Andrew Bailey, Londra’nın önde gelen isimlerine yaptığı konuşmada, Banka’nın Brexit konusunda bir “pozisyon” almanın görevleri olmadığını ancak sonuçları belirtmekle yükümlü olduğunu ifade etti.
The Times’ın haberine göre Başkanın, Avrupa Birliği’nden ayrılma oylamasıyla ilgili önceki kamu açıklamalarından çok daha ileri giden yorumlarının, yeni hükümetin daha yakın bir ticaret ilişkisi müzakere etme konusunu önceliklendirmesi nedeniyle, Downing Street tarafından olumlu karşılanması bekleniyor. Özellikle, Sir Keir Starmer mevcut post-Brexit ticaret anlaşmasının gözden geçirilmesini, Manş Denizi’ni geçiş yapan ürünler üzerindeki kontrollerin azaltılmasını ve Birleşik Krallık profesyonel niteliklerinin AB’de tanınmasını sağlamak istiyor.
“BEN DOĞRUDAN BİR POZİSYON ALMIYORUM”
Bailey, AB ile değişen ilişkinin ekonomiye “baskı yaptığını” belirtti. “Bir kamu görevlisi olarak, Brexit hakkında doğrudan bir pozisyon almıyorum. Ancak sonuçları belirtmek zorundayım. Ticaret üzerindeki etki, görünüşe göre mallarda hizmetlerden daha fazla… Ve bu, ilişkileri yeniden inşa etme fırsatlarına karşı dikkatli olmamız ve Britanya halkının kararını saygıyla karşılamamız gerektiğini vurguluyor.”
Bailey, Birleşik Krallık’ın aynı zamanda “küresel ekonominin daha geniş parçalanmasının” esintileriyle de karşılaştığını kaydetti.; bu yorum, Donald Trump’ın, ABD başkanlık seçimindeki zaferi bağlamında değerlendiriliyor.
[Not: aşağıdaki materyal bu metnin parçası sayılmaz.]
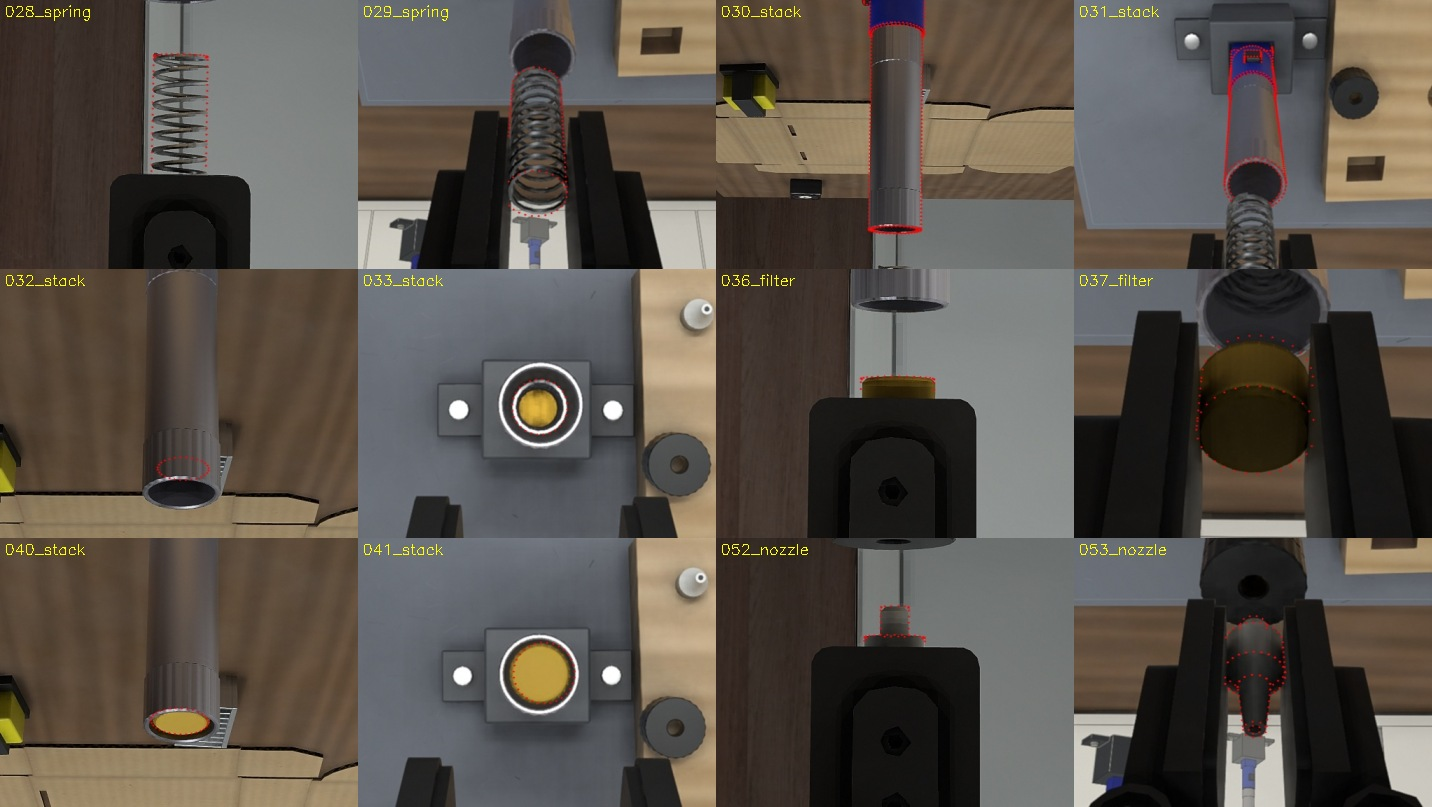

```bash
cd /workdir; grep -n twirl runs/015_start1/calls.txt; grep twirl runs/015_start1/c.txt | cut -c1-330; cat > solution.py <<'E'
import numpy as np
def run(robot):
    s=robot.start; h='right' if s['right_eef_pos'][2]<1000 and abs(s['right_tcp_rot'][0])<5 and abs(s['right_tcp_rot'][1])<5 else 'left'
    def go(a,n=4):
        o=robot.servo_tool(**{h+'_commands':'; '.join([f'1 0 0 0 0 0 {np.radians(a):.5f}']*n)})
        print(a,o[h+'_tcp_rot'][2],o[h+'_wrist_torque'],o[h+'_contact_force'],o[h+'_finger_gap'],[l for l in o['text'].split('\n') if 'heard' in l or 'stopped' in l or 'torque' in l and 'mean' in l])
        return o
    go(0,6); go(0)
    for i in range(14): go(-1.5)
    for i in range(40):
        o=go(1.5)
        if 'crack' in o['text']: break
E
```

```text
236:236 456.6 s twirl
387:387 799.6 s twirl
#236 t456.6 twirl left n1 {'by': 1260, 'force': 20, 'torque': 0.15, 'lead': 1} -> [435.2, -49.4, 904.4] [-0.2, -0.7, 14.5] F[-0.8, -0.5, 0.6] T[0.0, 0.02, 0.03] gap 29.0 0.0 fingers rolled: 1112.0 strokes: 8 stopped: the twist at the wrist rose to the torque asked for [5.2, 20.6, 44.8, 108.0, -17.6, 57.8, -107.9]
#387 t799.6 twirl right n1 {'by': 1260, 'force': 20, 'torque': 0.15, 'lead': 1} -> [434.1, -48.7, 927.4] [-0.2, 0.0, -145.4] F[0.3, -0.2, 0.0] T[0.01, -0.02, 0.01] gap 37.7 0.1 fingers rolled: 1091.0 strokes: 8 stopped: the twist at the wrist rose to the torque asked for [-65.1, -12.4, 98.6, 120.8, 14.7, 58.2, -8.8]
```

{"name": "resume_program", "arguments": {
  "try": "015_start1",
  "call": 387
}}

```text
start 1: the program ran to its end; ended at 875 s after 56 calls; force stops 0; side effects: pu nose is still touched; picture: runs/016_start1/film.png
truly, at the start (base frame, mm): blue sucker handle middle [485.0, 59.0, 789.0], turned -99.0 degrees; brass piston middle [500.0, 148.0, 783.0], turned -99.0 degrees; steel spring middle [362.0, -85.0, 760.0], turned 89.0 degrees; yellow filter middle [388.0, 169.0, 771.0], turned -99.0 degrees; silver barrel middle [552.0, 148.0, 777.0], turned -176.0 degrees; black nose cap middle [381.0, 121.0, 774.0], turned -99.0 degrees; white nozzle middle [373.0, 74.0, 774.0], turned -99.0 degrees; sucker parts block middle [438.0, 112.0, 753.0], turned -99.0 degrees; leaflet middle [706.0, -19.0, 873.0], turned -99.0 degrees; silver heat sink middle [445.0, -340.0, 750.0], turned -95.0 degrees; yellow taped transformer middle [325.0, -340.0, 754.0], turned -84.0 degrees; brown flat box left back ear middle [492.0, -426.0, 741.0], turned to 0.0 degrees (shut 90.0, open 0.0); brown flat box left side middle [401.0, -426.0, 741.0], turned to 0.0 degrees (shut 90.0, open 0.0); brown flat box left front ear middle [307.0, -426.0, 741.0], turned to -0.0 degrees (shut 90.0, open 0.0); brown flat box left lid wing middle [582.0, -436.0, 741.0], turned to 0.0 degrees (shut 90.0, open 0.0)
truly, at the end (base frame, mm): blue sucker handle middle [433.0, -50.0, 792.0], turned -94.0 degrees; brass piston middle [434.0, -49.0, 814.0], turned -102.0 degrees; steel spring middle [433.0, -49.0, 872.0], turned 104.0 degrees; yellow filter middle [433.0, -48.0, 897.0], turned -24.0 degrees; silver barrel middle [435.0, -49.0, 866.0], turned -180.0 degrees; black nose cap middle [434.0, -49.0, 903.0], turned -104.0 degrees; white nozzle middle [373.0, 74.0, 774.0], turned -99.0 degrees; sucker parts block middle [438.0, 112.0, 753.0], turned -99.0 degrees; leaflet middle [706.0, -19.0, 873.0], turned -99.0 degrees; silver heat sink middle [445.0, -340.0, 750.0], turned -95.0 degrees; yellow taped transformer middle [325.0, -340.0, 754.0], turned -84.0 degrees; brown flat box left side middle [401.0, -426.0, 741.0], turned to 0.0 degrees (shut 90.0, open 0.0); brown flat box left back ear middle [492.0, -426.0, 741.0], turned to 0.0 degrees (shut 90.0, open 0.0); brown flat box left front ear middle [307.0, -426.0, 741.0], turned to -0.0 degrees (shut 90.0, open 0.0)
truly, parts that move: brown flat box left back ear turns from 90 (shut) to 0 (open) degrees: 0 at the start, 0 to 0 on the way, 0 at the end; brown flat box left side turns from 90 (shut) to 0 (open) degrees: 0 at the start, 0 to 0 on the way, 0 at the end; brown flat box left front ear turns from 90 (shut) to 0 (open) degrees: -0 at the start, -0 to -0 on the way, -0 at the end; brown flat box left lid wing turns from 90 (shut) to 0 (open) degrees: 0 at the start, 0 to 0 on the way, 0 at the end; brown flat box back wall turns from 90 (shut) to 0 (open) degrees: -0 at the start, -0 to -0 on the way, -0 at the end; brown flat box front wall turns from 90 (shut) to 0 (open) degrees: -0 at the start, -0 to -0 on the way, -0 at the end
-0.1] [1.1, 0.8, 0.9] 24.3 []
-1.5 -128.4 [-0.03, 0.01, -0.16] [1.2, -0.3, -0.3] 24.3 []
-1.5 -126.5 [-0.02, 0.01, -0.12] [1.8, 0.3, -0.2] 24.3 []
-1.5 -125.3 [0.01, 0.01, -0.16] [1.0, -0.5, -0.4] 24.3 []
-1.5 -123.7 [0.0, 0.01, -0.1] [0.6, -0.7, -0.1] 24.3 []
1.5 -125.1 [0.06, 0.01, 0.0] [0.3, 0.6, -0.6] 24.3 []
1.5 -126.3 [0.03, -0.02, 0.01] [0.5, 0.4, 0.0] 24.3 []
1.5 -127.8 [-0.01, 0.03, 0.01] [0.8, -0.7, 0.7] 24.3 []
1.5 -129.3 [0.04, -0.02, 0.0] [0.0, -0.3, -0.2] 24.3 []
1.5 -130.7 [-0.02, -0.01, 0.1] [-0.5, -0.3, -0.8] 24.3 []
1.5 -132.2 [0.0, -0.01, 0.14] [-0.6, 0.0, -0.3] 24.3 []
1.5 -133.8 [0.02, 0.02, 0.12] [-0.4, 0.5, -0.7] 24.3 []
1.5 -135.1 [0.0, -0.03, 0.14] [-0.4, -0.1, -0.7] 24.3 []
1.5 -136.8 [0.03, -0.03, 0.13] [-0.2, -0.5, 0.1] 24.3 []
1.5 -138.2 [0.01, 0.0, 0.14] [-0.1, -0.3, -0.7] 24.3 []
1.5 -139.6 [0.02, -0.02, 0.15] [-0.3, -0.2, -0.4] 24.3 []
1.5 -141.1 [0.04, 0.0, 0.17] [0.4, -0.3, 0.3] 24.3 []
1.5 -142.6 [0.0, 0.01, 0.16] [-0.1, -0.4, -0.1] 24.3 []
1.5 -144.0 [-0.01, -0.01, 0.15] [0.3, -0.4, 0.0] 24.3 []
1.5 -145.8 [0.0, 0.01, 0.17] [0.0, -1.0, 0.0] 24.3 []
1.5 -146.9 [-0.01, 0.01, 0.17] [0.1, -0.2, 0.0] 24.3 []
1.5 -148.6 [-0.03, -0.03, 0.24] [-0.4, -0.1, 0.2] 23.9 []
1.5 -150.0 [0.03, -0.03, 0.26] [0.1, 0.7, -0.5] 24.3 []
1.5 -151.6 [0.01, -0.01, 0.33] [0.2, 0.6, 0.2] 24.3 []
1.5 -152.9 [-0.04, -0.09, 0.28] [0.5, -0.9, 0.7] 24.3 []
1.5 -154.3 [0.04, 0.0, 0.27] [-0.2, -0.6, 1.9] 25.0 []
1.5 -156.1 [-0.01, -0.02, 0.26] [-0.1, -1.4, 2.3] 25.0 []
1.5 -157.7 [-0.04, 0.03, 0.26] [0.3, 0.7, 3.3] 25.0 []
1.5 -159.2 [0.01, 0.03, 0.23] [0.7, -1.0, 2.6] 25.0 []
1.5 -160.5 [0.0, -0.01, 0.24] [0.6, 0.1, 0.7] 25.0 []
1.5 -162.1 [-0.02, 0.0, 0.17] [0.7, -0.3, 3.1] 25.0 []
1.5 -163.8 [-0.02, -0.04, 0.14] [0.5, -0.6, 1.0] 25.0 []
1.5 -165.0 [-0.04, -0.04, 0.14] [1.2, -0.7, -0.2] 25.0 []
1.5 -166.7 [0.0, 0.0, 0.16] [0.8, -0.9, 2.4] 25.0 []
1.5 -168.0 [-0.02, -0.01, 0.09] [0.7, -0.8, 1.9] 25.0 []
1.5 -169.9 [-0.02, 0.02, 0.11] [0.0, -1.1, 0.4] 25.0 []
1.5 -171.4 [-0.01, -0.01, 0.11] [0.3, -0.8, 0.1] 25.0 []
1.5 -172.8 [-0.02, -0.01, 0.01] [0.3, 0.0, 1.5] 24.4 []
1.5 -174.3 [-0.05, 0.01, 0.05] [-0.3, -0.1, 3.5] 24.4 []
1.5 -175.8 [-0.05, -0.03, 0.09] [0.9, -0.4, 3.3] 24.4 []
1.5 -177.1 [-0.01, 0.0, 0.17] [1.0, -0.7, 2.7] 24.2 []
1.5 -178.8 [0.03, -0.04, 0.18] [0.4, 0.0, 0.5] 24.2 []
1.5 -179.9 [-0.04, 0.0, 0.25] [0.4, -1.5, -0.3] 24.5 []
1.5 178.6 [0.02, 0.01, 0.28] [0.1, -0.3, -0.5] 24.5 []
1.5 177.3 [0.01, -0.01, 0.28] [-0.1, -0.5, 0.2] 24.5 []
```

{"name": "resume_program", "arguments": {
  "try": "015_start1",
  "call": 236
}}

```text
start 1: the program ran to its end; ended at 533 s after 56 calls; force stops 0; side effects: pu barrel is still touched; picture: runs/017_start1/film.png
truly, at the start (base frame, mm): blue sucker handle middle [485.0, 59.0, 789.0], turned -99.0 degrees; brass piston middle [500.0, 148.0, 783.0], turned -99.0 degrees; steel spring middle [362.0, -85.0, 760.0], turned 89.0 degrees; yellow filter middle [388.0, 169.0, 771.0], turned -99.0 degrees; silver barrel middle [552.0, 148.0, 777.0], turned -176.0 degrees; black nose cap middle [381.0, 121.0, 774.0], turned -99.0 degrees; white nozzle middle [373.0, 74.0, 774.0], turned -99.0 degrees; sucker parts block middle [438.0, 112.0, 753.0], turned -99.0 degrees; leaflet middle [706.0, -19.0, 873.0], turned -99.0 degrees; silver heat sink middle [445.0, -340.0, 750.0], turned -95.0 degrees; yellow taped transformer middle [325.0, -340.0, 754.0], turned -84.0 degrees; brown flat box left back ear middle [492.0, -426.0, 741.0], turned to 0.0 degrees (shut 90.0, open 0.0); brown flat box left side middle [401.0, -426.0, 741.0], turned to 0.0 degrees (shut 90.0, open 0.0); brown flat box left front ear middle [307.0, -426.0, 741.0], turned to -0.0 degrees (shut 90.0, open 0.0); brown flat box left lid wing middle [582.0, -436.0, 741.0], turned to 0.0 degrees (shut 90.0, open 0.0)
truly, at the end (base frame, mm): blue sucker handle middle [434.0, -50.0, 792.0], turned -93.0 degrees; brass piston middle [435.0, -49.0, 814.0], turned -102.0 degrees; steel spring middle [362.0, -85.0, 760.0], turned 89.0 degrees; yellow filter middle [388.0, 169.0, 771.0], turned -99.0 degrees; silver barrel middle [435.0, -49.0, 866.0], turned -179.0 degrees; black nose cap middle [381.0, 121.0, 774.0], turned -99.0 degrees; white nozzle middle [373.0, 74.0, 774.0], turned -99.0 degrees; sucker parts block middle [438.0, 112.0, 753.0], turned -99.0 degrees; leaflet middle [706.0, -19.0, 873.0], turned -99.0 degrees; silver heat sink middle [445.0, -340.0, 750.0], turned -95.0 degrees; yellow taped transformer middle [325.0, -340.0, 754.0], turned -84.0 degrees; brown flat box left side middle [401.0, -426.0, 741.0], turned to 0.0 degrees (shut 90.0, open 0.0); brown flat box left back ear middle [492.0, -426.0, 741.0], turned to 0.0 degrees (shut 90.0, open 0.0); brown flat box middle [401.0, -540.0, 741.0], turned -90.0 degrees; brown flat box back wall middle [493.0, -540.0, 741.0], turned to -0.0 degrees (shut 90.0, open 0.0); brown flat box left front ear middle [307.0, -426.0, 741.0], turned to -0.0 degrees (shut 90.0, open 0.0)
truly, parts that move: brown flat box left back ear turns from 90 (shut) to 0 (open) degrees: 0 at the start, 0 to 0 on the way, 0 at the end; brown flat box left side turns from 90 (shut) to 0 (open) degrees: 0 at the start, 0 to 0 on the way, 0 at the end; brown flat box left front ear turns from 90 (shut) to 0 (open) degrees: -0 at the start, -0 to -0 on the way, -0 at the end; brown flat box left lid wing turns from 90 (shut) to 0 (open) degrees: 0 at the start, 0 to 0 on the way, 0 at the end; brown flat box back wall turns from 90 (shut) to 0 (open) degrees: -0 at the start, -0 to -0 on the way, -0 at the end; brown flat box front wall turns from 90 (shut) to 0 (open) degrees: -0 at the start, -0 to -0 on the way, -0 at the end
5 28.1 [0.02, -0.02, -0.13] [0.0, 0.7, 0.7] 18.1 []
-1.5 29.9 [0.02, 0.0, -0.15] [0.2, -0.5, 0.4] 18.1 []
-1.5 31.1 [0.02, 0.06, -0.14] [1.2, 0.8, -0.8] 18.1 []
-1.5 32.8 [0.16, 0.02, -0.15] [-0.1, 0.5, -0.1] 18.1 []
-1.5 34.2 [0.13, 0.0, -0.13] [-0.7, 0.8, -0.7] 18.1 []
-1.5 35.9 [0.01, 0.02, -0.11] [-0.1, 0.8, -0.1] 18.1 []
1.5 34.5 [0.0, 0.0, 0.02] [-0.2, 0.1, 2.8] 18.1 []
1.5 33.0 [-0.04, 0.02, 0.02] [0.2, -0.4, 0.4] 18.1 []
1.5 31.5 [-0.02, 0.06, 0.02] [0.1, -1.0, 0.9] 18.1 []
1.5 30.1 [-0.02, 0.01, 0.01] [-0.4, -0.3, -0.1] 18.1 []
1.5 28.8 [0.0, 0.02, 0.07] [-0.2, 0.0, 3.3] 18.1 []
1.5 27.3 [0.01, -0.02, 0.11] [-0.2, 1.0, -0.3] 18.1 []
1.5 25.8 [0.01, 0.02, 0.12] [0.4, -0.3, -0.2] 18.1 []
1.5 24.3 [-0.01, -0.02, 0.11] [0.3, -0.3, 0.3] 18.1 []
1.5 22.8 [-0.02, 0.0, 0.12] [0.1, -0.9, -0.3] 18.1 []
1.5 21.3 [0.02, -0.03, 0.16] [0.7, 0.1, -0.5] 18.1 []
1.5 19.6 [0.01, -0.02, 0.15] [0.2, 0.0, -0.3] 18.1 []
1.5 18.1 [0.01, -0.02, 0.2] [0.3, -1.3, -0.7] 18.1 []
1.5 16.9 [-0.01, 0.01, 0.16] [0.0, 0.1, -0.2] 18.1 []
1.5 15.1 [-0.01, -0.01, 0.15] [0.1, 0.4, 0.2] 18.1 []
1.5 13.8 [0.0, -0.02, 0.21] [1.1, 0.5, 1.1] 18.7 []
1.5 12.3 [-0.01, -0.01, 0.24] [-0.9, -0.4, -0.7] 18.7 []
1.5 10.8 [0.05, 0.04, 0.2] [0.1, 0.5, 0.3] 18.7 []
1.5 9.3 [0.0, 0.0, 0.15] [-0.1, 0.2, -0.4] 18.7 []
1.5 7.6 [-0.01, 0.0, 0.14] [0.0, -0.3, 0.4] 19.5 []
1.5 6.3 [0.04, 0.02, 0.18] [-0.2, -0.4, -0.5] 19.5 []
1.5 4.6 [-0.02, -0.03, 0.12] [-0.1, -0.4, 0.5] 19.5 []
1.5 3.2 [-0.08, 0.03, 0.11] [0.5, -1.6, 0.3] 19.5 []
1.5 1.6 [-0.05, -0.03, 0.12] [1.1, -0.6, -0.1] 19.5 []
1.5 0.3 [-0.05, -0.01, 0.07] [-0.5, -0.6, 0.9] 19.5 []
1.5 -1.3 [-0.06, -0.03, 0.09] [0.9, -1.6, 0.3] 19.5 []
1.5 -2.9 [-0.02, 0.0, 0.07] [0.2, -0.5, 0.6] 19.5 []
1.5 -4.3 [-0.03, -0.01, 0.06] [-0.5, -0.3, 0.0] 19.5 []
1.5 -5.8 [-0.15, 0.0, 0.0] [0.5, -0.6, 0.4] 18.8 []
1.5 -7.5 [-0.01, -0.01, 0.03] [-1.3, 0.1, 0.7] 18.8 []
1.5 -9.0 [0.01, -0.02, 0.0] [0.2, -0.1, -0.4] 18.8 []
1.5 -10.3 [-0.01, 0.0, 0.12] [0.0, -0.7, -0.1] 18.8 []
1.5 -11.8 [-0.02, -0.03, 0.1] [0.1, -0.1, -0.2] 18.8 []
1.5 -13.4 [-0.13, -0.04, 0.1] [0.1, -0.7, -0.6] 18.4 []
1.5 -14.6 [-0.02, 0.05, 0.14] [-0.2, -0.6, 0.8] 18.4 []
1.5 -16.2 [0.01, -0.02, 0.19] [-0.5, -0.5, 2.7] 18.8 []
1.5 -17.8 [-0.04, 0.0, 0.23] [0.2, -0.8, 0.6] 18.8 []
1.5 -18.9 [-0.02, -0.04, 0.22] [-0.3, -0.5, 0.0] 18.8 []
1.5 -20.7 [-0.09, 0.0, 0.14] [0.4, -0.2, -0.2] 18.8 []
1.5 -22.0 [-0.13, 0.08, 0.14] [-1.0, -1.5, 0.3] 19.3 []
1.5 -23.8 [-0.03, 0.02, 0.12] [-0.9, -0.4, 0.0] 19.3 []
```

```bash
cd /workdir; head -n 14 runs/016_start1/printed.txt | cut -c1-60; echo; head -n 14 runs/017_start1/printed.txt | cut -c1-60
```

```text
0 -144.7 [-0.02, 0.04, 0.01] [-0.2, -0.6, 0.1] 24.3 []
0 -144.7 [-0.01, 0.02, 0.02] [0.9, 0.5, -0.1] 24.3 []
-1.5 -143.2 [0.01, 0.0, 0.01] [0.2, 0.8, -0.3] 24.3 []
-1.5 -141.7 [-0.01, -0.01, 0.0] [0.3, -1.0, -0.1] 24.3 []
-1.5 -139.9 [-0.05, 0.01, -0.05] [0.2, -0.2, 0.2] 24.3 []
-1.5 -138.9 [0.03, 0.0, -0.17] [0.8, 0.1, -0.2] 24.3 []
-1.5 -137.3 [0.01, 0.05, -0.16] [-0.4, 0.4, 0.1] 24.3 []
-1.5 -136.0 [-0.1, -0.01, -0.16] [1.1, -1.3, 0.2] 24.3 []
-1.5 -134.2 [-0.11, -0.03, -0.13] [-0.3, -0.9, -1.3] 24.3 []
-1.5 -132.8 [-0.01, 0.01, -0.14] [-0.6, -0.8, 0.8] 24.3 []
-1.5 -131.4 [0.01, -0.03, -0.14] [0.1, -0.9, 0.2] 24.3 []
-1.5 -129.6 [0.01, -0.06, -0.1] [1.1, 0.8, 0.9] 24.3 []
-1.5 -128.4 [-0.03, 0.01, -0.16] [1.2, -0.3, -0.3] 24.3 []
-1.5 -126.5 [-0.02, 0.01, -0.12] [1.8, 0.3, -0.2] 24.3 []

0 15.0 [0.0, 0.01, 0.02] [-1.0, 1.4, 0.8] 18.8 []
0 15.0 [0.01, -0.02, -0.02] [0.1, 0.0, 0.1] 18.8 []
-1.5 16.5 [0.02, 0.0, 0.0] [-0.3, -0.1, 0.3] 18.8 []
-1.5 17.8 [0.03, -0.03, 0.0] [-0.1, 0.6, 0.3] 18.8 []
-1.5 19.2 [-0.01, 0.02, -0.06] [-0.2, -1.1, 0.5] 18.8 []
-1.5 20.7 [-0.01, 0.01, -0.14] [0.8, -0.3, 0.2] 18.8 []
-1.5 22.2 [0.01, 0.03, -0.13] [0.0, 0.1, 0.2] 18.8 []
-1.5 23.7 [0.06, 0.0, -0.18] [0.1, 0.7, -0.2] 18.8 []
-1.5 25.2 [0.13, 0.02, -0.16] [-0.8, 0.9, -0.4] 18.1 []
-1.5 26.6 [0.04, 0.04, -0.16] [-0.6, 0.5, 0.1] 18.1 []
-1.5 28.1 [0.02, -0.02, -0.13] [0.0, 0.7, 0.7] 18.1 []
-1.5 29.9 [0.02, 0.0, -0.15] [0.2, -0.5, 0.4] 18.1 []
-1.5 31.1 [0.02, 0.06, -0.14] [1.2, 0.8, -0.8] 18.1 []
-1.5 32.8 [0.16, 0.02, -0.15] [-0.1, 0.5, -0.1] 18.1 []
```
Trump, Birleşik Krallık da dahil olmak üzere ithalat ülkelerine %20’ye, Çin’e ise %60’a kadar tarifeler getireceğini bildirdi. Bazı ekonomistler, bunun küresel bir ticaret savaşını tetikleyebileceğinden endişe ediyor.
İşçi Partisi’nin, Trump’ın zaferine yanıt olarak, dijital hizmetler ve teknoloji gibi ortak çıkar alanlarına odaklanan sınırlı bir ticaret anlaşması güvence altına almak için çaba harcaması bekleniyor. Bakanlar, tarım ve sağlık gibi alanlarda Birleşik Krallık ile ABD arasındaki farklılıklar nedeniyle tam kapsamlı bir ticaret anlaşmasının mümkün olmadığını düşünüyor.